The Return of Pilgrimage

chalk-road

Last night I went to a Brighton Fringe event, Pilgrimage: A New British Tradition of Walking with Soul. It featured Guy Hayward and Will Parsons of the British Pilgrimage Trust who told us about modern pilgrimage, served us foraged tea and led a short journey to St Ann’s Well. The event’s write-up described pilgrimage as “the best form of physical prayer for people who aren’t sure if they believe in prayer”. While the sessions was organised by the Brighton & Hove Centre for Spirituality, a group “rooted in the riches of Ancient Christian wisdom” the religious aspects were never intrusive.

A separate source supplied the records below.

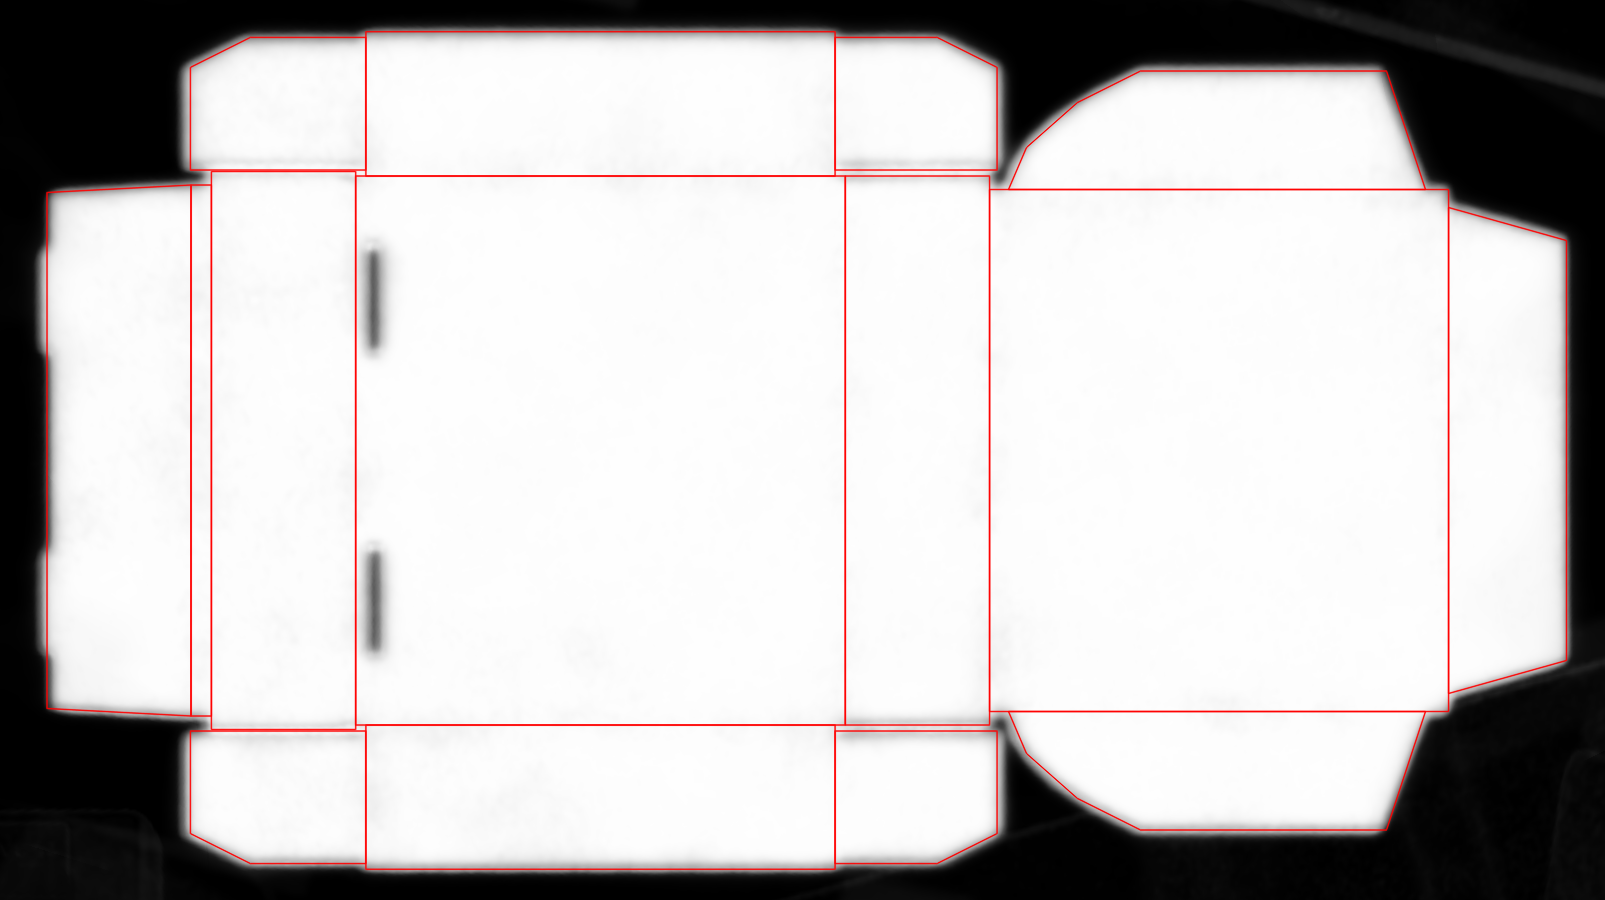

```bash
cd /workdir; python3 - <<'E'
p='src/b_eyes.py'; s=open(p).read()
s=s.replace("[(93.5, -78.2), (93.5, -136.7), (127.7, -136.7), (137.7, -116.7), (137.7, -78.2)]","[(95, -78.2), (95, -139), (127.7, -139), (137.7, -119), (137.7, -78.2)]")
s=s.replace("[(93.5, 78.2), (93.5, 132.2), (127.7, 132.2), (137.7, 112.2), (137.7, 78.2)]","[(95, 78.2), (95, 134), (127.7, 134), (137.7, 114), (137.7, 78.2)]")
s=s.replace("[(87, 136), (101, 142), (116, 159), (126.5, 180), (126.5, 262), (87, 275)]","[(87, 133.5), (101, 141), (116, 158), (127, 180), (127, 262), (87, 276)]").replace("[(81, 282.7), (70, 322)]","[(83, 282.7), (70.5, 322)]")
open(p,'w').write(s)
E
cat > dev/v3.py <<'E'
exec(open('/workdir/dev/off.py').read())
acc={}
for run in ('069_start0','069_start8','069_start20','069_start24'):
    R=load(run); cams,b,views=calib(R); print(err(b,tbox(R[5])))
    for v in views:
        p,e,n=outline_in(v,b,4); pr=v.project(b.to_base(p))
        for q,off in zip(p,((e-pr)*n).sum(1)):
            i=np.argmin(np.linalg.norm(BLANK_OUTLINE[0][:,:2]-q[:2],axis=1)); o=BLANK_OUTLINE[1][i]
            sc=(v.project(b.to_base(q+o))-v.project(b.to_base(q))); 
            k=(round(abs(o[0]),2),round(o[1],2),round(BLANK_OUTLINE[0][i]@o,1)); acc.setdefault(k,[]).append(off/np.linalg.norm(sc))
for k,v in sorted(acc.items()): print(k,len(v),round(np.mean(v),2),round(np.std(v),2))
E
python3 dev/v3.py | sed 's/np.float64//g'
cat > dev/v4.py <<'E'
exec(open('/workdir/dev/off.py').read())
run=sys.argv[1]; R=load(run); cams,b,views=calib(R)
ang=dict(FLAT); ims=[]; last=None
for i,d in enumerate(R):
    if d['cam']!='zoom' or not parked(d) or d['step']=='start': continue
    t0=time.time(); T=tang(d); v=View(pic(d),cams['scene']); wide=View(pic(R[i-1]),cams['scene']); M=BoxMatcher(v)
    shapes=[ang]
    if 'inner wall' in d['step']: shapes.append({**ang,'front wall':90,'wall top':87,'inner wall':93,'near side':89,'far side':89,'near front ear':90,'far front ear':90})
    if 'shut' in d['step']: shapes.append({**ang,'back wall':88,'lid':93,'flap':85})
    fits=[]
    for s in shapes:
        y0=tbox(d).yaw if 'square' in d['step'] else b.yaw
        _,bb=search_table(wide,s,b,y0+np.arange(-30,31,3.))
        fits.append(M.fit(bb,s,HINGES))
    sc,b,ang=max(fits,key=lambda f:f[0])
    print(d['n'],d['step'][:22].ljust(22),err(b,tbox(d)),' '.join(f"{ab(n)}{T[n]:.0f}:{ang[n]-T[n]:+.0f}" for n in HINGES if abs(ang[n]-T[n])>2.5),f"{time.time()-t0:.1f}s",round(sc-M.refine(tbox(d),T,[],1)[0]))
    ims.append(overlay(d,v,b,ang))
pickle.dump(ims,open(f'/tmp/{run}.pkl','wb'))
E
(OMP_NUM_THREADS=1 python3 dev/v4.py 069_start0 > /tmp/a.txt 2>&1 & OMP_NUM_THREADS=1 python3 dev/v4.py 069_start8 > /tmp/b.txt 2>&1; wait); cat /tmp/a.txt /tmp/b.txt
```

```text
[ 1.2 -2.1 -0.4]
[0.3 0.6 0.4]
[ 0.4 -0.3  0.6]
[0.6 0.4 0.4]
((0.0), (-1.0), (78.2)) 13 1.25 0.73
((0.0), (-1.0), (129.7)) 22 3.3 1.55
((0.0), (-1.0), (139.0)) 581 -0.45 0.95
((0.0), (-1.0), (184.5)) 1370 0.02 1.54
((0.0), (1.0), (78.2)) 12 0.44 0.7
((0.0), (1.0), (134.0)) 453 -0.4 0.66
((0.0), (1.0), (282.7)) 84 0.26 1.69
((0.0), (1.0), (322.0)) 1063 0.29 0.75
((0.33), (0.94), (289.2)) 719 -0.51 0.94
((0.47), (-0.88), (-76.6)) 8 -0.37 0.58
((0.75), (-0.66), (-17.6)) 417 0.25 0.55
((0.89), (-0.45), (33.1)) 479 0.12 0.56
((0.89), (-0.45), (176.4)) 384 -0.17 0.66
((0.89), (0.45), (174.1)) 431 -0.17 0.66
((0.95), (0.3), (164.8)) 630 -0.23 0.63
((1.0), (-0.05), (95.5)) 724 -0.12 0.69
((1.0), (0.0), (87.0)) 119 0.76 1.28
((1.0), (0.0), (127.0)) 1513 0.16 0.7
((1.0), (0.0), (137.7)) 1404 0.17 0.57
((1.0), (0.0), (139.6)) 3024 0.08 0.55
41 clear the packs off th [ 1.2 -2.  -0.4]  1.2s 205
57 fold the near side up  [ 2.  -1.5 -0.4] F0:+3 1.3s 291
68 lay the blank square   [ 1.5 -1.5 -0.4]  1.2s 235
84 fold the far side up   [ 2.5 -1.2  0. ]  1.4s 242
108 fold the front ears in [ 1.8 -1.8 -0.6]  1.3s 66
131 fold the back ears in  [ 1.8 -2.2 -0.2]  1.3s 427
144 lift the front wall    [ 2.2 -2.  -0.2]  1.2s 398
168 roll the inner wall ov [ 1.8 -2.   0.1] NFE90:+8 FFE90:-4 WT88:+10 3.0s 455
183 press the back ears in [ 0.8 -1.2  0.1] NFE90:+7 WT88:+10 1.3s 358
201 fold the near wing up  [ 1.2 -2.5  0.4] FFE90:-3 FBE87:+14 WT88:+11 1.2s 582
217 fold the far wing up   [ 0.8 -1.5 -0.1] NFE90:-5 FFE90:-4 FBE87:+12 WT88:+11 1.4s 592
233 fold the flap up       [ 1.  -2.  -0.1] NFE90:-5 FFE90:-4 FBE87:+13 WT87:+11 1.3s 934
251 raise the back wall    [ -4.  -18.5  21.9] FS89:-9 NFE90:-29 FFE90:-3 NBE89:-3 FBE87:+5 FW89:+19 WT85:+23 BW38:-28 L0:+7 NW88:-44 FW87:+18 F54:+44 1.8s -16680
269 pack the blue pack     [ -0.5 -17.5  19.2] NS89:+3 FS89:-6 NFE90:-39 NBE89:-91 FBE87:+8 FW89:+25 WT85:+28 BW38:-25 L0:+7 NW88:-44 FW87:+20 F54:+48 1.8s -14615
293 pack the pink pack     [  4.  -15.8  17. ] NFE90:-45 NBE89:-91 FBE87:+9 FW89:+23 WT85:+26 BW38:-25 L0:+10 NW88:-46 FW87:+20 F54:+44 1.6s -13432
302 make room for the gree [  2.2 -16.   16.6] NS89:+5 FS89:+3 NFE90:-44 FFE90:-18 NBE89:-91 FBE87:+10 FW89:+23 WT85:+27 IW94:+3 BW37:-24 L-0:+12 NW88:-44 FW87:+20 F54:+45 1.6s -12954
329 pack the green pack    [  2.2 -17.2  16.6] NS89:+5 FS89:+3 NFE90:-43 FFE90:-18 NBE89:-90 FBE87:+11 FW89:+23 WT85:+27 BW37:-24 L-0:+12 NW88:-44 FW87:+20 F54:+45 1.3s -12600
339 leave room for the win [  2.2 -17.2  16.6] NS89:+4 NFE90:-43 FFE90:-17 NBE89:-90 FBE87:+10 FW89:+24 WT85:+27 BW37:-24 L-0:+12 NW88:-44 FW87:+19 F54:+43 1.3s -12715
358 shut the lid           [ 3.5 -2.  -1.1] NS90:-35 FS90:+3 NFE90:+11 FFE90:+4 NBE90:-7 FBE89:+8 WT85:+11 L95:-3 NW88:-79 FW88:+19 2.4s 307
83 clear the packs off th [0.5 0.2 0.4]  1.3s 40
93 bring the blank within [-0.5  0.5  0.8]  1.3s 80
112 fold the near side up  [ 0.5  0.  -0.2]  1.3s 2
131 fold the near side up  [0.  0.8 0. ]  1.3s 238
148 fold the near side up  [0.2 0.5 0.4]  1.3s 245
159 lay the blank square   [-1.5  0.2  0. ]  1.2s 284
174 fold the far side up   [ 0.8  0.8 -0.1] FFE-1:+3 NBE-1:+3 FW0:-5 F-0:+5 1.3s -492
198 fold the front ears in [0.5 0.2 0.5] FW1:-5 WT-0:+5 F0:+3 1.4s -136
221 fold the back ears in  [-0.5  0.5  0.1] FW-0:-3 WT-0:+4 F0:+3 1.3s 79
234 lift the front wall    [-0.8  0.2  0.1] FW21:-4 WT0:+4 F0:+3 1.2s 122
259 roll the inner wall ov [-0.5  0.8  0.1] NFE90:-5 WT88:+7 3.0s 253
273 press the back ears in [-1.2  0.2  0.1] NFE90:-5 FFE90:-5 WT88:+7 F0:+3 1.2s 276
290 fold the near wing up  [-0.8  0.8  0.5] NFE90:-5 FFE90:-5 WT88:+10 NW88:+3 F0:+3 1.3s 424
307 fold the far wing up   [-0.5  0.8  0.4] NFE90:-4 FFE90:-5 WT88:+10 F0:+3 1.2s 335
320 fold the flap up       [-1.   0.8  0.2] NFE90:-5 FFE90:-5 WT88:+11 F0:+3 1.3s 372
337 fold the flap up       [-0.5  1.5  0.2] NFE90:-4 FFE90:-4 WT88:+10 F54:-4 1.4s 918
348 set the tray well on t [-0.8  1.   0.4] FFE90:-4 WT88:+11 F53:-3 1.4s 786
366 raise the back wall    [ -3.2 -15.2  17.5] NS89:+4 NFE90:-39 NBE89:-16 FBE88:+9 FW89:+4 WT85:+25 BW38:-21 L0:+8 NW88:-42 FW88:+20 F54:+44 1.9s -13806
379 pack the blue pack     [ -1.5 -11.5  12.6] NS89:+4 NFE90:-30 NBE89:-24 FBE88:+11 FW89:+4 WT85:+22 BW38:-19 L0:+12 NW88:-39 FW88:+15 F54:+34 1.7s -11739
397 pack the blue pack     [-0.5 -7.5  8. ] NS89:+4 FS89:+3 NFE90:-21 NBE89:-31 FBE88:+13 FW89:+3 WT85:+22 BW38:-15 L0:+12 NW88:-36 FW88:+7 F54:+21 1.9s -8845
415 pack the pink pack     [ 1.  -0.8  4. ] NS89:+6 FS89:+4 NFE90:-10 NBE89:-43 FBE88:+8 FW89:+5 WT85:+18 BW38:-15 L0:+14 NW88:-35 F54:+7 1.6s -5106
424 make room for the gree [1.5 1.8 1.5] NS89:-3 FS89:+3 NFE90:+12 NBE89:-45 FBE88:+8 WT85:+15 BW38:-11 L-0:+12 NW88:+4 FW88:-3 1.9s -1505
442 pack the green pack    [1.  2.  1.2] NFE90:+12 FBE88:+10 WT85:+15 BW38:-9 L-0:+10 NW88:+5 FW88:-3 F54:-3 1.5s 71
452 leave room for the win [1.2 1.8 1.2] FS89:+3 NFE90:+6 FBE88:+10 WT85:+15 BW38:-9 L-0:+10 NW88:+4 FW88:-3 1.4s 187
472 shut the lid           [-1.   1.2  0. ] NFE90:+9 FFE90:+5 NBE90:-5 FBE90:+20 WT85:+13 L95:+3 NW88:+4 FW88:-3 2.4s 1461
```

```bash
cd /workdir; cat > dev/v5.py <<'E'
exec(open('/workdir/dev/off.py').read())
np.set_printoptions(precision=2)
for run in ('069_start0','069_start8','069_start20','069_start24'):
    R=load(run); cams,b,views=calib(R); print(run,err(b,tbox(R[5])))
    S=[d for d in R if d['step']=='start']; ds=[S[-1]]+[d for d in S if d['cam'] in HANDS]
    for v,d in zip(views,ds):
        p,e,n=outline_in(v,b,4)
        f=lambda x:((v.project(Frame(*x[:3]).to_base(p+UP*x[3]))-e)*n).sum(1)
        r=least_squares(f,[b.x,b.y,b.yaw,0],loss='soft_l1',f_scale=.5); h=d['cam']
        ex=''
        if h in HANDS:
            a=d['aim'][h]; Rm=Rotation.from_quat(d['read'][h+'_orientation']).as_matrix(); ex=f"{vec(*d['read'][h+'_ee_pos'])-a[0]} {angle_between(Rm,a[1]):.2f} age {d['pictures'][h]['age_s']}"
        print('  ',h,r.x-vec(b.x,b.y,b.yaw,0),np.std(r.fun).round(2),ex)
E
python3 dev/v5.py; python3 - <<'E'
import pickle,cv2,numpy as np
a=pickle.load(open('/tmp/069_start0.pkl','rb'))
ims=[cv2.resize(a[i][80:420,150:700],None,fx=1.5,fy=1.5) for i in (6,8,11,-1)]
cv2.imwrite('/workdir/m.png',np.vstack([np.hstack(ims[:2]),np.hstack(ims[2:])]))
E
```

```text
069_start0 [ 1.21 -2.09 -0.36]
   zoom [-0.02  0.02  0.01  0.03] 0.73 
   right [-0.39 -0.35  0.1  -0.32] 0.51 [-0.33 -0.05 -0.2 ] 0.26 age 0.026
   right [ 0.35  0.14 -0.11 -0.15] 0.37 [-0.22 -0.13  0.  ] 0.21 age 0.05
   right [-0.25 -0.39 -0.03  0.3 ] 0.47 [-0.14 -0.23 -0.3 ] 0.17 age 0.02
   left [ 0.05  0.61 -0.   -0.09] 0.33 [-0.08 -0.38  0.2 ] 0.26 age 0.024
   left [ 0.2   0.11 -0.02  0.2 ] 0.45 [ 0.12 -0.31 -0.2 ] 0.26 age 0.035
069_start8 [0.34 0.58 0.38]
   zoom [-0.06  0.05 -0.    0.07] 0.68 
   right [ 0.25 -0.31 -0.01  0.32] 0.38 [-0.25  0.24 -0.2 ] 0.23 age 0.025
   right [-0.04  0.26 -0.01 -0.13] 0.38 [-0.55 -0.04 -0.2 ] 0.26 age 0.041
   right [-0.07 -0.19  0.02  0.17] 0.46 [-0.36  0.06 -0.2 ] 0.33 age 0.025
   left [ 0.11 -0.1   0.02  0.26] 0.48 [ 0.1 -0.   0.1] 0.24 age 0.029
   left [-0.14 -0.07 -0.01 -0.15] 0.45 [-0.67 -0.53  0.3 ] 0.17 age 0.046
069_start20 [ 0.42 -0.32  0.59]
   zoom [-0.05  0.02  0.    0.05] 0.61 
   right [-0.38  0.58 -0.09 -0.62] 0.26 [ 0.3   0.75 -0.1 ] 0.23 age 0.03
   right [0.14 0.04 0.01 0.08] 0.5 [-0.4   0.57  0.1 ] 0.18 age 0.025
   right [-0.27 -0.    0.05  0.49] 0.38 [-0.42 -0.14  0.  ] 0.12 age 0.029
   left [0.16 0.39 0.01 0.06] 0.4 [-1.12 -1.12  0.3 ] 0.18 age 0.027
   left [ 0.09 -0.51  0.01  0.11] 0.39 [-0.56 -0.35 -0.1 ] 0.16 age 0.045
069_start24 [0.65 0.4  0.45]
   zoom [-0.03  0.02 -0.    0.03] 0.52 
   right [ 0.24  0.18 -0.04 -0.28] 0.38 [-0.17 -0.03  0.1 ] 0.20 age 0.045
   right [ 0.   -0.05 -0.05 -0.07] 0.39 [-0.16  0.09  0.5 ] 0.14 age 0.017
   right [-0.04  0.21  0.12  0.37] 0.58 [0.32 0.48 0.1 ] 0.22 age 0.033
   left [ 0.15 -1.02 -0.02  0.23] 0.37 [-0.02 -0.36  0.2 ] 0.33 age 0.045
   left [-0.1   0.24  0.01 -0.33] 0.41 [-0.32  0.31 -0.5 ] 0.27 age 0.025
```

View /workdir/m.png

Pilgrimage is a walk of one or more days to a site of some type of power. It doesn’t need to be an officially sanctioned holy place, but could be, say, a family grave. Guy and Will have performed a number of pilgrimages leading to their founding of the British Pilgrimage Trust (whose patron is Rupert Sheldrake, who will speak in Brighton this Wednesday – it was at his house where Guy and Will first met). As well as doing the Cheeky Walks recently, I’ve become interested in various aspects of walking, and pilgrimages are a fascinating link.

For Guy and Will, walking is connected with song and they shared a number of these with us on the night. The songs often relate to the places they pass  – for example, at a war memorial, they would stop to sing Kipling’s lament for his son Jack. I particularly loved the song ‘What is a Man’ (also known as the Fall of the Leaf). Their first pilgrimage was to the Hartlake Disaster memorial, which is remembered in the Hartlake Bridge Song. On reaching the site, Guy and Will arrived at exactly the same time as some descendent of the survivors, who had made their own journey to the site. Apparently pilgrimages generate a lot of coincidences – something that Discordians are great enthusiasts for.

There was a psychogeography bingo point for use of the word ‘liminality’. This was part of a fascinating description about how pilgrimage disconnects walkers from everyday life, with the world continuing around them. This reminded me of Guy Debord saying that the derive involved a suspension of the walker’s normal relations to the world and society.

Pilgrimage also has a connection with the etymology of holiday as holy-day. Apparently religious journeys were one of the few reasons that a serf could use to escape their feudal obligations. This may have been one of the things that led to the suppression of pilgrimages in reformation times. British tradition turned the pilgrimage internal, encouraging worshippers to stay home and read the gospels.

The traditions of pilgrimage go back a long way. I’m often frustrated by the how English tradition is often ignored entirely in favour of yoga, Buddhism etc. Pilgrimage was described as an “indigenous British yoga” with links to questing and the grail. Along with the main aim of a quest, there are often sub-quests that emerged, just like in a video game.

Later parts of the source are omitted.